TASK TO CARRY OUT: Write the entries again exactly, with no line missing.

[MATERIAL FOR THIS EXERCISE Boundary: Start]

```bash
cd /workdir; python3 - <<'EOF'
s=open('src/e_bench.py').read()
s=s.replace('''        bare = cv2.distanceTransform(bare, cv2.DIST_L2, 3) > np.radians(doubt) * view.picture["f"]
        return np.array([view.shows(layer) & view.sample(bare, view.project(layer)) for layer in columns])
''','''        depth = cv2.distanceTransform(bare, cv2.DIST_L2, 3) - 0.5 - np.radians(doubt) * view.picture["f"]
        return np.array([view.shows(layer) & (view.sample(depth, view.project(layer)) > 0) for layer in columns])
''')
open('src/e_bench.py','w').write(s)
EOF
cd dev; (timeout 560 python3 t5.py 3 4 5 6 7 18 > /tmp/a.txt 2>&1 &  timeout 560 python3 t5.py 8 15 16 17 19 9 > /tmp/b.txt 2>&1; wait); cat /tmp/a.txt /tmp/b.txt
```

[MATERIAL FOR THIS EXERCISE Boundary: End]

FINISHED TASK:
```bash
cd /workdir; python3 - <<'EOF'
s=open('src/e_bench.py').read()
s=s.replace('''        bare = cv2.distanceTransform(bare, cv2.DIST_L2, 3) > np.radians(doubt) * view.picture["f"]
        return np.array([view.shows(layer) & view.sample(bare, view.project(layer)) for layer in columns])
''','''        depth = cv2.distanceTransform(bare, cv2.DIST_L2, 3) - 0.5 - np.radians(doubt) * view.picture["f"]
        return np.array([view.shows(layer) & (view.sample(depth, view.project(layer)) > 0) for layer in columns])
''')
open('src/e_bench.py','w').write(s)
EOF
cd dev; (timeout 560 python3 t5.py 3 4 5 6 7 18 > /tmp/a.txt 2>&1 &  timeout 560 python3 t5.py 8 15 16 17 19 9 > /tmp/b.txt 2>&1; wait); cat /tmp/a.txt /tmp/b.txt
```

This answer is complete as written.